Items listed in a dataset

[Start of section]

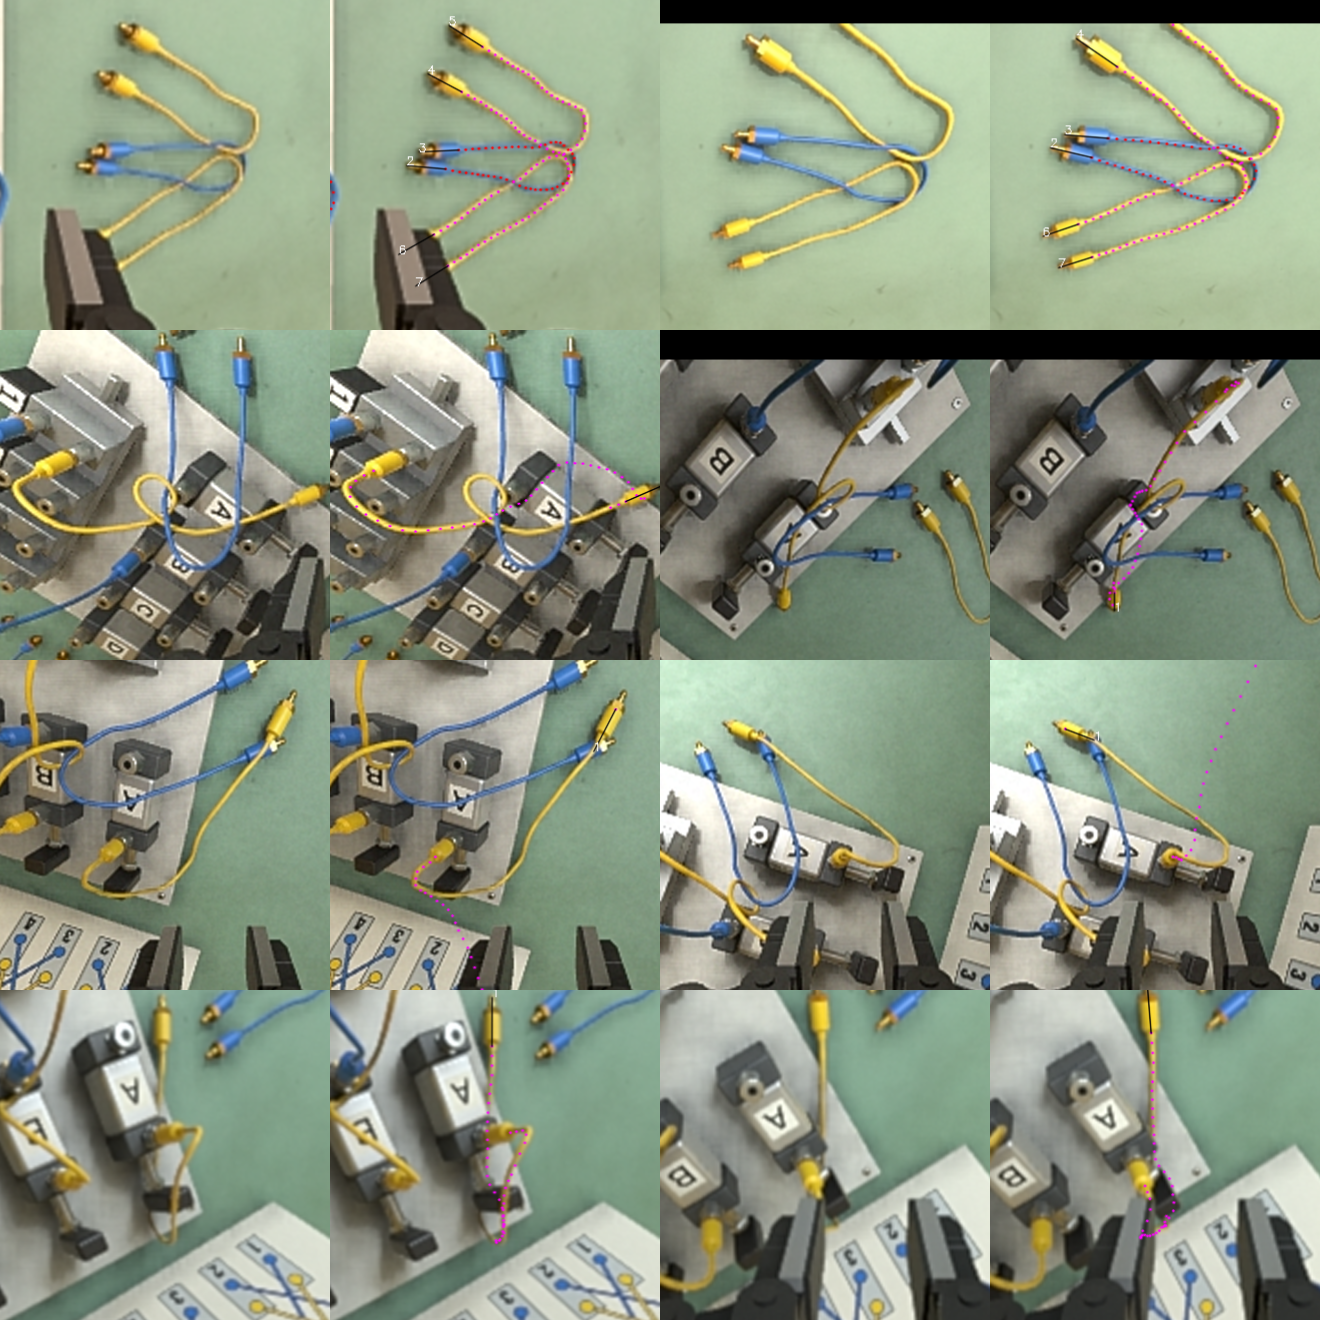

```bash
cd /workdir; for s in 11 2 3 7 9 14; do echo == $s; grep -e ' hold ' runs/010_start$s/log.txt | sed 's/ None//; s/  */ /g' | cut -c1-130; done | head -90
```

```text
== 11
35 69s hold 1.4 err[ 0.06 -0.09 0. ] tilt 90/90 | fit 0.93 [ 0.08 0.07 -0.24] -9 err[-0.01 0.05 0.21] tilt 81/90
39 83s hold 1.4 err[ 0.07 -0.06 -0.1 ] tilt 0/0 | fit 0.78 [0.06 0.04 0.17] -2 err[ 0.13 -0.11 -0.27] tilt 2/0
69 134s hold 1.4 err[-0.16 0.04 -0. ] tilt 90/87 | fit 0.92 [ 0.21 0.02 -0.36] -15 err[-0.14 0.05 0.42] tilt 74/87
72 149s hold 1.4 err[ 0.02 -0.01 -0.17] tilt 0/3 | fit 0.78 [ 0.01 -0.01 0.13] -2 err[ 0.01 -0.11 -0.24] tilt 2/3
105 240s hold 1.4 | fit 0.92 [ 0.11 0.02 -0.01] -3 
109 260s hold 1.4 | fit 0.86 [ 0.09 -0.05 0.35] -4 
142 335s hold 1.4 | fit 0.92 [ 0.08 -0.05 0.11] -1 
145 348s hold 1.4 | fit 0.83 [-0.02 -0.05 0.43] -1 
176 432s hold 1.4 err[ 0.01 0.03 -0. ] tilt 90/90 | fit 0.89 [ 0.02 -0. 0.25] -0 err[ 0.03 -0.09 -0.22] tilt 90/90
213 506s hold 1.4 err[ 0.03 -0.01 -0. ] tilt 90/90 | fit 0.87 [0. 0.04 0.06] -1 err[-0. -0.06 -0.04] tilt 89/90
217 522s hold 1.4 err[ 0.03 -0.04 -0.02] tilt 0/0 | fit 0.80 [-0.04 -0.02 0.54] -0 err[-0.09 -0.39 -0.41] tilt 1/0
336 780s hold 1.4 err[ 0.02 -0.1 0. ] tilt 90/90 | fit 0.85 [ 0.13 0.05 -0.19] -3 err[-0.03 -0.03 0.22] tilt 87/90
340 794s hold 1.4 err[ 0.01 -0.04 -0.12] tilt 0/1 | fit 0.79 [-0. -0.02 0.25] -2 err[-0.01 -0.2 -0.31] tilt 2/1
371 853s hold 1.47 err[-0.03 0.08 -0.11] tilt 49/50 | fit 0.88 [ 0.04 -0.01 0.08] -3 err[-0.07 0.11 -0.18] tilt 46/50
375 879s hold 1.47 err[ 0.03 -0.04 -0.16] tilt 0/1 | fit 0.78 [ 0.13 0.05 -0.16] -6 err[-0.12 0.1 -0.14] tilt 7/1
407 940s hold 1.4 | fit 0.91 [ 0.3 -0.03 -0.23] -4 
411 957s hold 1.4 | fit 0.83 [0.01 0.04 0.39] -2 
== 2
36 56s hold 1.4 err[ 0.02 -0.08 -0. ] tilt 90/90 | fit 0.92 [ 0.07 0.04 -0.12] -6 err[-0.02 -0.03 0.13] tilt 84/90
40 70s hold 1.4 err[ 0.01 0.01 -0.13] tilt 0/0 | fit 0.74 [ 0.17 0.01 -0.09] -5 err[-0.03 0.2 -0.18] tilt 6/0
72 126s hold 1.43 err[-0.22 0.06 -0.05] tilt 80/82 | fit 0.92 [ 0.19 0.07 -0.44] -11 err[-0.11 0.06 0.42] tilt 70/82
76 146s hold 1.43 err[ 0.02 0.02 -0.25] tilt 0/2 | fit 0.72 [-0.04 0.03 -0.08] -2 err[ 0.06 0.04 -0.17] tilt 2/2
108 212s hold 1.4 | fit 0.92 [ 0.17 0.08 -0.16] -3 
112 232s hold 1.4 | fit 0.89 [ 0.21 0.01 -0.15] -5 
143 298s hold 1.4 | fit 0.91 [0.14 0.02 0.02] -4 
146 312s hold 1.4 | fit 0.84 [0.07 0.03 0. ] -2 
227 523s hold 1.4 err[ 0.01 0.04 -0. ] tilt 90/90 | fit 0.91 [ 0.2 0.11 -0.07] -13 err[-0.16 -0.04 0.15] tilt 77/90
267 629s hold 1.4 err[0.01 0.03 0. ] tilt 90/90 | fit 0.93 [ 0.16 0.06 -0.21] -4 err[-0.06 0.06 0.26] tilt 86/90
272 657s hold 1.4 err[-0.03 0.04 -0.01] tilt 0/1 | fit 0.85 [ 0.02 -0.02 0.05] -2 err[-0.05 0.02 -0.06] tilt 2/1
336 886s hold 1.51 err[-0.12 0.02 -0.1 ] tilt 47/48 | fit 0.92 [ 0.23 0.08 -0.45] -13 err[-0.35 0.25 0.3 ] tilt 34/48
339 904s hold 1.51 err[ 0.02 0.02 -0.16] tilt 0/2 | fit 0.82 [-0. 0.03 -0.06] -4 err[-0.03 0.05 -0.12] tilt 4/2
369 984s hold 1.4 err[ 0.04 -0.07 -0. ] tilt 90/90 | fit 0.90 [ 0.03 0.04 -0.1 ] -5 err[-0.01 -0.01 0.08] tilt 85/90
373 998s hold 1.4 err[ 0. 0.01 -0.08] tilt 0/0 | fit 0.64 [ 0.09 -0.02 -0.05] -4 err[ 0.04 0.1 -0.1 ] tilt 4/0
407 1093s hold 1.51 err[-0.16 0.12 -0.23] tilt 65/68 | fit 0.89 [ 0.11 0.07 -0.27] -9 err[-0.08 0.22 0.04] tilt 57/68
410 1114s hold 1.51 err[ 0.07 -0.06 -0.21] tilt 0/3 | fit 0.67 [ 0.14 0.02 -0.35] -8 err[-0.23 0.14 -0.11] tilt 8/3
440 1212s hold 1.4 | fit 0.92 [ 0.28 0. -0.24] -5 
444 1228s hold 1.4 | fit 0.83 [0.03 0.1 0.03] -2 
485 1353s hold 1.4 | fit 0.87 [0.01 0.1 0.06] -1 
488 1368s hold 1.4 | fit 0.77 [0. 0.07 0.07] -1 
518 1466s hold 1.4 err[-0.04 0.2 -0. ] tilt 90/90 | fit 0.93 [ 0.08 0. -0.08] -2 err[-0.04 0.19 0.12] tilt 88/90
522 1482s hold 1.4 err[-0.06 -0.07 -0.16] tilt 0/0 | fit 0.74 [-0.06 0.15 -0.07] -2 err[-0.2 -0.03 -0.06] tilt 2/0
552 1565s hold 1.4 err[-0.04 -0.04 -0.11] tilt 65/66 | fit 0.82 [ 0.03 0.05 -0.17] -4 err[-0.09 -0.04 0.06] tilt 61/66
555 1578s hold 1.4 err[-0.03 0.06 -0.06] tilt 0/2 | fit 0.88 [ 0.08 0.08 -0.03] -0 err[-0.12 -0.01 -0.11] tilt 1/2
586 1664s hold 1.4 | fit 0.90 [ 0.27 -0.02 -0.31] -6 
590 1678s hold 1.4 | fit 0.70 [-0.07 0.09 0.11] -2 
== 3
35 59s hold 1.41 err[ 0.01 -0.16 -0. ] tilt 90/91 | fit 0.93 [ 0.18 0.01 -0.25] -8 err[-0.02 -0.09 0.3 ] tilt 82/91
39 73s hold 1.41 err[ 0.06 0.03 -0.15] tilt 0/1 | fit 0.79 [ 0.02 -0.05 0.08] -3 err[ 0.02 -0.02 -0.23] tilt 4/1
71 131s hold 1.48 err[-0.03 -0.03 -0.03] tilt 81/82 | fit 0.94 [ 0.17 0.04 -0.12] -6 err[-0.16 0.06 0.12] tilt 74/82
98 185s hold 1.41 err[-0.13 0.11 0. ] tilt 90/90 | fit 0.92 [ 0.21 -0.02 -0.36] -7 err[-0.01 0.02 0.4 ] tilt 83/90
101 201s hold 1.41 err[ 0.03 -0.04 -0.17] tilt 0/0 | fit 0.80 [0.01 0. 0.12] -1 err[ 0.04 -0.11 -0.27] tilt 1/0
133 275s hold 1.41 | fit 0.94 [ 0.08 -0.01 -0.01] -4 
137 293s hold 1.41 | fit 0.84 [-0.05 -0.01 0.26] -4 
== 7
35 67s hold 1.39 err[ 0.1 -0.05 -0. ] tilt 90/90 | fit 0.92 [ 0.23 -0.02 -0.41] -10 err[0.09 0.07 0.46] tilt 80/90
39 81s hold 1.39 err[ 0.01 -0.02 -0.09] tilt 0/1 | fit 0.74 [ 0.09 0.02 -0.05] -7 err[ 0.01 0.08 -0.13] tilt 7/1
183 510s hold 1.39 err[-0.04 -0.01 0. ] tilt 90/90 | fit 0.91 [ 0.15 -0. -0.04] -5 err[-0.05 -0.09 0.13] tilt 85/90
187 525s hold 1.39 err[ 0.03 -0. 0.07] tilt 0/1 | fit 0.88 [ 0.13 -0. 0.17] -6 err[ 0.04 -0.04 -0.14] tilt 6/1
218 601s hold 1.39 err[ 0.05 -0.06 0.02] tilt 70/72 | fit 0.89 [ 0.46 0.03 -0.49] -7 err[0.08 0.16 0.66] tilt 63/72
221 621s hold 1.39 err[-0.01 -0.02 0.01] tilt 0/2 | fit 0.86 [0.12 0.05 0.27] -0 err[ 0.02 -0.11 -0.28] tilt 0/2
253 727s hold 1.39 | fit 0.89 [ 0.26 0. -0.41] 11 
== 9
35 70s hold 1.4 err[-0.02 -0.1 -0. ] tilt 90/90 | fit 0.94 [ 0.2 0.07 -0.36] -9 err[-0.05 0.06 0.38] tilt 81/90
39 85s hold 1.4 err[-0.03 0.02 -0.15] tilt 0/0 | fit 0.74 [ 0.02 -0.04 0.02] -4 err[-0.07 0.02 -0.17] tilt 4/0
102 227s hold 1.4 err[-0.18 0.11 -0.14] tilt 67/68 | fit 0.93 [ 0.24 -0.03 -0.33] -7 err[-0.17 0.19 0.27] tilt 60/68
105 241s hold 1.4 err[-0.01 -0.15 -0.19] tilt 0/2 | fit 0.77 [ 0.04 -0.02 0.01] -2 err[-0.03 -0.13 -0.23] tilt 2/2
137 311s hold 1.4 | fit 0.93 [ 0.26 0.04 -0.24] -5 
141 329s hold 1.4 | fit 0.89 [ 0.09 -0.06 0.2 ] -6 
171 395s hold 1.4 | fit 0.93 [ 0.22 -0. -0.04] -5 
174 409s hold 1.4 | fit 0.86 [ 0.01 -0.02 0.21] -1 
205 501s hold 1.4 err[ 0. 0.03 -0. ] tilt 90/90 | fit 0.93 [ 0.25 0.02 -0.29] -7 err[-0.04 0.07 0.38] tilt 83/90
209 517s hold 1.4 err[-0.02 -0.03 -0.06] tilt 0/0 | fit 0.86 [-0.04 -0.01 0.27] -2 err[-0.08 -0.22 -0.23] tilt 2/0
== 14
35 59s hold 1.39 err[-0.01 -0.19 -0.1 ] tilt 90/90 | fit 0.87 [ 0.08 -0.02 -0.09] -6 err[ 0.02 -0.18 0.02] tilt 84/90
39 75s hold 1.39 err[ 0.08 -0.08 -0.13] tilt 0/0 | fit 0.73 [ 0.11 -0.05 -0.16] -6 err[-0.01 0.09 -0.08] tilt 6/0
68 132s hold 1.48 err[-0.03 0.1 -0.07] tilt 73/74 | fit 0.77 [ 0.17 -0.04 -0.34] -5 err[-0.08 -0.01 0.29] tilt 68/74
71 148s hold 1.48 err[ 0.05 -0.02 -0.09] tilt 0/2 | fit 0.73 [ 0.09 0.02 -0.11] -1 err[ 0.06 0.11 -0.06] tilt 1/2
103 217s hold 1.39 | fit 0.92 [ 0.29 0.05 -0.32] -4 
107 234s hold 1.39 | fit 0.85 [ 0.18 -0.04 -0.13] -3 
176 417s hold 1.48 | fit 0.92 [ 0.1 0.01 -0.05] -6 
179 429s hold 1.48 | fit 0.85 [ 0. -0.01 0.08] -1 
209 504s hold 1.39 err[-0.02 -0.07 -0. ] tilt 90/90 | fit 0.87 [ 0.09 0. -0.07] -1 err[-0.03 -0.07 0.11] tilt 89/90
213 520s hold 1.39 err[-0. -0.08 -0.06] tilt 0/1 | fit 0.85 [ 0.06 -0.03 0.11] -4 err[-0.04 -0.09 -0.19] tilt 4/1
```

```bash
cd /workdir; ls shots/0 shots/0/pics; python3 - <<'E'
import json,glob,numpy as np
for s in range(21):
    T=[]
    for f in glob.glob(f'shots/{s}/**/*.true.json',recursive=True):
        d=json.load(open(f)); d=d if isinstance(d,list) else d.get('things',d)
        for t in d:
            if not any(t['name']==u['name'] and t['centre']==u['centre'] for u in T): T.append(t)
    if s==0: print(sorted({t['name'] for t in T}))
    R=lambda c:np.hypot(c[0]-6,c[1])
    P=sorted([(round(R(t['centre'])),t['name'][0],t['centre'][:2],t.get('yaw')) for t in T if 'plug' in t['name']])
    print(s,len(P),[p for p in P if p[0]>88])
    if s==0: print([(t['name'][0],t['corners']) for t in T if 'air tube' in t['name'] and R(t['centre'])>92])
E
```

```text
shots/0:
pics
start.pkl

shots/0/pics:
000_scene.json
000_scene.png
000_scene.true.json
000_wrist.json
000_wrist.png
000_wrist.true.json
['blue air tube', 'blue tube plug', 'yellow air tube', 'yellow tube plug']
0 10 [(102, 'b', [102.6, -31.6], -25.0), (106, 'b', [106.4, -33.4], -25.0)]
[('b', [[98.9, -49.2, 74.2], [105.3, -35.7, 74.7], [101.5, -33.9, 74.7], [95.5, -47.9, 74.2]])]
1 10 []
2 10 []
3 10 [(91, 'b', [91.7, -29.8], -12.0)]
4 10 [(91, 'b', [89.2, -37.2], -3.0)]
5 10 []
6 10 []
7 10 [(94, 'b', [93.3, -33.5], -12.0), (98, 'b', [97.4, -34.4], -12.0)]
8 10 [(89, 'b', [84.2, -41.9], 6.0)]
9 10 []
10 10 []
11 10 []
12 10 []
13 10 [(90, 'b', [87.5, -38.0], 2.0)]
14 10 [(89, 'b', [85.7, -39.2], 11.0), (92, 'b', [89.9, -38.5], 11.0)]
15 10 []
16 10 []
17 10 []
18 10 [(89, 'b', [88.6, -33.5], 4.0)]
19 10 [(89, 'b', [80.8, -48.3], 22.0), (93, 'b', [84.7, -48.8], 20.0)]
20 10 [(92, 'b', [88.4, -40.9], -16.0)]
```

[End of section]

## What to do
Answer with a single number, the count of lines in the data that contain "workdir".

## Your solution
2